As Mall Tenants Leave, FISTA Needs $2mil From Your Lawton Roads Money
In the beginning, when the City of Lawton first started to talk about purchasing the Central Mall with a plan to make revenue through military contracts, it didn't exactly pass the sniff test.
As the city learned a valuable lesson in telling the people holding the pursestrings their plans when the masses revolted when they announced they'd be purchasing the Fairmont Creamery the day after the mayor and city council convinced people they would spend the votes tax revenues on city roads... So when they had the idea to buy the mall to occupy the space with government contract jobs, they asked forgiveness instead of permission.
While the public was not happy by and large with the cities banana in the tailpipe approach, the idea of restoring or transitioning the mall to a place full of people again was palatable in our own mouths... but how much was this going to cost?
In those early days, we were told the needs of the FISTA project at Lawton's Central Mall would be mostly met by the revenue the mall tenant agreements would provide. No harm, no foul.
In March of 2020, the global coronavirus pandemic hit America and things have steadily ebbed and flowed since then.
Since then, the forecast for how FISTA will be funded has changed quite a bit. As more and more tenants end their mall/tenant agreements and either close permanently or flee to greener pastures outside of those walls, it looks as if the plan of funding this project with rent and agreement revenues is not going to be enough, forcing FISTA to look for monies elsewhere.
There was talk of a pandemic stimulus possibly picking up that slack, the air fell silent on that. There seems to be plenty of grant money out there, or at least there was before the economic downturn. In the most recent development, FISTA has asked Lawton for a big chunk of the Capital Improvement Project money.
They're gonna need about $2million out of the new roads fund to start...
All of a sudden, if this math is correct, a quick in-and-out $14million project is risking becoming a $20million sinkhole.
There is a debate starting to take place now of whether the city should double-down on their investment and see it through no matter the cost, or perhaps they should shut the whole project down and quit while they've only lost $14-ish million... Once again, the two sides are only providing two outcomes, neither of which are ideal.
Why can't there be a third option?
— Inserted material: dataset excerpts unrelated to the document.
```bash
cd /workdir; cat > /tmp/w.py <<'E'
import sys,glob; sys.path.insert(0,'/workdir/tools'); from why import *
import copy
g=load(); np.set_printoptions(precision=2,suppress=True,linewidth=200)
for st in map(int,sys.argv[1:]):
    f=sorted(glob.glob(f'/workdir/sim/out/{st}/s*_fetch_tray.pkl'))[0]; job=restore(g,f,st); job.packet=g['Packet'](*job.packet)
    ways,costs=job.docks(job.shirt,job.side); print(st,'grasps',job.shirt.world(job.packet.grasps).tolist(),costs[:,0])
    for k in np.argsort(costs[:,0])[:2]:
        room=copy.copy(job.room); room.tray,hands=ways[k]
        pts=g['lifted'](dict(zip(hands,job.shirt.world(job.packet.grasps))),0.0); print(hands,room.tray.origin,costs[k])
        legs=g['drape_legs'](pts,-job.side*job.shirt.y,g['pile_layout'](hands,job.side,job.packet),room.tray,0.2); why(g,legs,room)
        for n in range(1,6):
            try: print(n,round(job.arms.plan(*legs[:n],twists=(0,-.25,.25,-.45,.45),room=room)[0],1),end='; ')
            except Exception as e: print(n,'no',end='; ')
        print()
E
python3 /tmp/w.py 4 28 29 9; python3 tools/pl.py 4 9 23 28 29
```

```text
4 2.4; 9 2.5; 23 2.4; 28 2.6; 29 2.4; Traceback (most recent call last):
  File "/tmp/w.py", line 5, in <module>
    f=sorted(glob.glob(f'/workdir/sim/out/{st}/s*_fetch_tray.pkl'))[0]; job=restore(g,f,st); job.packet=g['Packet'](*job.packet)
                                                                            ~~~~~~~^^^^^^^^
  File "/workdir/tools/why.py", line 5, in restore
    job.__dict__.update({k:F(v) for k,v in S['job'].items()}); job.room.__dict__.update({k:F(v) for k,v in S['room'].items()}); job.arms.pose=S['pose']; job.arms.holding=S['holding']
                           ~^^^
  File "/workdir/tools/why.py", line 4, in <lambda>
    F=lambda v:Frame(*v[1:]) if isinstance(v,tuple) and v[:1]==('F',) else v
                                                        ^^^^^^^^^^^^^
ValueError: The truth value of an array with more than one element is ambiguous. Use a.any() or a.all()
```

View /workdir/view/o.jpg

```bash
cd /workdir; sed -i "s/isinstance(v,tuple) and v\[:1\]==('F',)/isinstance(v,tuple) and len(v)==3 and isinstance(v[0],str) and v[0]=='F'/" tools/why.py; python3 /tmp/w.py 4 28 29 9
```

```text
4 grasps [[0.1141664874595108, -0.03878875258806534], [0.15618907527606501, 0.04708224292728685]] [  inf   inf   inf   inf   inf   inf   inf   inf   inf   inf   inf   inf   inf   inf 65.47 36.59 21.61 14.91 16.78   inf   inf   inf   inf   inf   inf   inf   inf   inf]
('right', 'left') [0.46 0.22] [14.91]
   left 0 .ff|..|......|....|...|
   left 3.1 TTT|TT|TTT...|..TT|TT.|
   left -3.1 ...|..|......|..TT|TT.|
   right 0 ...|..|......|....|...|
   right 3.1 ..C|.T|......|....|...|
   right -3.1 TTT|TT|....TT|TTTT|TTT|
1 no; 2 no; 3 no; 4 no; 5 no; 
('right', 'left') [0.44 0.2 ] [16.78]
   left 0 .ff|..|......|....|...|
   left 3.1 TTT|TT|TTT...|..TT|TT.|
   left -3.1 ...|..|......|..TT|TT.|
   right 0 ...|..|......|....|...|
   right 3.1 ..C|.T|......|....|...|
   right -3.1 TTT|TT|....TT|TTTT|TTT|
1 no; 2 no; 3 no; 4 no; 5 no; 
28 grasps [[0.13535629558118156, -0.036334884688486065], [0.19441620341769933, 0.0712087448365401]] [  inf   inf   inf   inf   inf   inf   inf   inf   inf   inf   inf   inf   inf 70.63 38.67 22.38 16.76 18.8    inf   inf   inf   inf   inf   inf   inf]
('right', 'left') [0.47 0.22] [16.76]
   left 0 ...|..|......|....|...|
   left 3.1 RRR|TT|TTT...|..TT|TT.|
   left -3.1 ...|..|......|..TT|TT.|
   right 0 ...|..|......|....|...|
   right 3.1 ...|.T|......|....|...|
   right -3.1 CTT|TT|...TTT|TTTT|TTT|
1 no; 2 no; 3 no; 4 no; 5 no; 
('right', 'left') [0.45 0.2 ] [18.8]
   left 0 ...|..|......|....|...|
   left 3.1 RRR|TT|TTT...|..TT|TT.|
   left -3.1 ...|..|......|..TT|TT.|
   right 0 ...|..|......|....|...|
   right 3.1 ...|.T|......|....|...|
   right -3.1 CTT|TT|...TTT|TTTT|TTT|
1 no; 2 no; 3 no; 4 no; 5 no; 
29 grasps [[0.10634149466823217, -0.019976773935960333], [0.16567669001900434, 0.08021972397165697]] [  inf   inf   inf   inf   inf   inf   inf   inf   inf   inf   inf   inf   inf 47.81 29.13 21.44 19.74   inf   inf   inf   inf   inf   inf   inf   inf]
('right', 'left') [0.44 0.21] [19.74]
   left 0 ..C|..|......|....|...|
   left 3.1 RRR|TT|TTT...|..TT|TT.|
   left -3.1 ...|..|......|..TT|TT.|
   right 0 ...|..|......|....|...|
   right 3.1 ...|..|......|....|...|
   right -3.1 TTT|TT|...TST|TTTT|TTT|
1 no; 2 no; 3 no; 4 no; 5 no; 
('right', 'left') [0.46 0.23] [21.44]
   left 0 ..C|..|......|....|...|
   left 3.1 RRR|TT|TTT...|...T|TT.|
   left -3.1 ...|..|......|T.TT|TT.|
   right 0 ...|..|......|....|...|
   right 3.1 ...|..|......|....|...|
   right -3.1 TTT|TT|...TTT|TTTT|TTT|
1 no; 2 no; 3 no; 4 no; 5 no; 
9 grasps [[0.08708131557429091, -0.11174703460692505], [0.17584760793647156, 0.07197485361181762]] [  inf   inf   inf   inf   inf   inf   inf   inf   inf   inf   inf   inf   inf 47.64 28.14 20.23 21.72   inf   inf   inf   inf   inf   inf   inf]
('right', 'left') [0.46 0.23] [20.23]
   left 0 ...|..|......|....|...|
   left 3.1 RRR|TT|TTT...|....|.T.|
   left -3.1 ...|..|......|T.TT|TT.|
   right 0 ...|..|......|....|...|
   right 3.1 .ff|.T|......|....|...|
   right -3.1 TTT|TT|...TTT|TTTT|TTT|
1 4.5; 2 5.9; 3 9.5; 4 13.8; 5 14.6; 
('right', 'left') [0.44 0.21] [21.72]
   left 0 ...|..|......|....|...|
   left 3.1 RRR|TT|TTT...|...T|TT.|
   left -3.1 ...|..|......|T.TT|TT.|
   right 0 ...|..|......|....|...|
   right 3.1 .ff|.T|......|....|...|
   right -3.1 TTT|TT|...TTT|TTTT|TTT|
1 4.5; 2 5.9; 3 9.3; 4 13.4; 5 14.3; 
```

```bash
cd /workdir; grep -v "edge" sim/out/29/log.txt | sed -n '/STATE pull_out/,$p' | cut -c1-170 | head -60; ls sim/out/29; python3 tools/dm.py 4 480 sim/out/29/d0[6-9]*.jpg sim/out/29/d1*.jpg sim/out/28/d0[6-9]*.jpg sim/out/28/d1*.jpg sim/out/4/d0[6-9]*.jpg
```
Instead of stealing money that could fix more of our roads for the elusive idea it "might" attract new jobs or take a huge loss that we all half-expected anyway, why isn't there a pause option?
As we roll through what is Pandemic: Part Three, we still have no idea where the world is going or what next week/month/quarter is going to look like. Why not just simply hold where we're at collectively on this FISTA project to see what the forecast becomes later downstream? After all, they're still trying to build a vision created before the virus happened.
Besides that, our roads are terrible. Unless we can drive through Sears, they shouldn't get our road money.